It is difficult to articulate the sheer awfulness of DWELLER, but I will try.
The film opens with an outer-space starship battle. The cut-and-paste special effects would look obsolete in a 1980s video game. One vessel is struck by a laser, and plummets to Earth, somewhere in the woods near Ottawa, Washington. An astronomer, Trevor (Jeff Dylan Graham) decides to check it out, much to the chagrin of his boss, Ben (J.H. McBride). (Ben: "If you call me here again, you're fired." He is on a cell phone.)
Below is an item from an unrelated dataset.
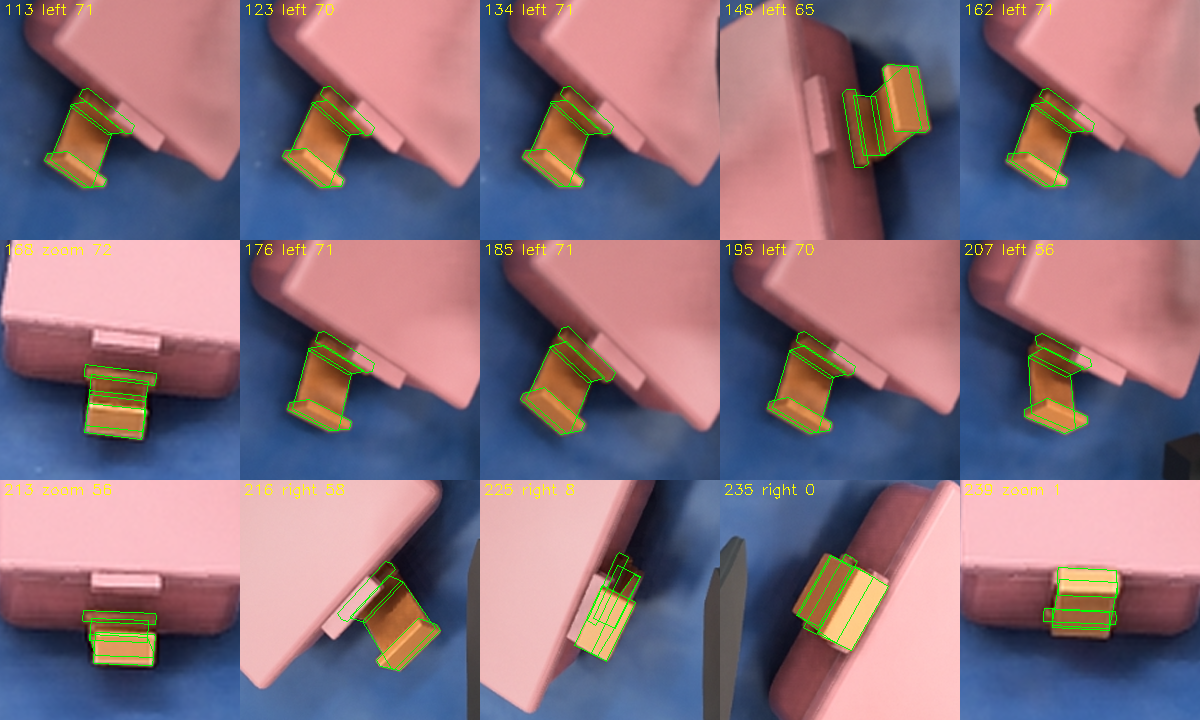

The alien spacecraft is not easy to track down, but the alien therein has no problems tracking down unsuspecting victims in the woods. Soon, he/she/it claims a hiker and a videographer. The "special" effects in the death scenes are difficult to describe. The actors playing the alien's prey are made to loll around in the leaves while a graphic that vaguely resembles spermatozoa burning through a high-school film strip is superimposed over them. There are few things more horrifying than death by static cling in broad daylight.
Eventually, what passes for a plot is introduced. A trio of bank robbers has just pulled off a $100,000 heist, and they hightail it to the woods. They are not the brightest assortment of ne'er-do-wells, which the actors try in vain to play for laughs. There is much infighting and eye-rolling. Little do they know that death by rejected Weather Channel graphics awaits them, as well. There are even a couple of superfluous black-and-white dream sequences to keep things uninteresting.
It is rare to find that special cinematic turd with no redeemable features, but this dingleberry is hanging around as the second feature on the double-sided, two-disc set known as SLEAZY SLASHERS. It is the "b" side of PSYCHO SCARECROW. 'nuff said.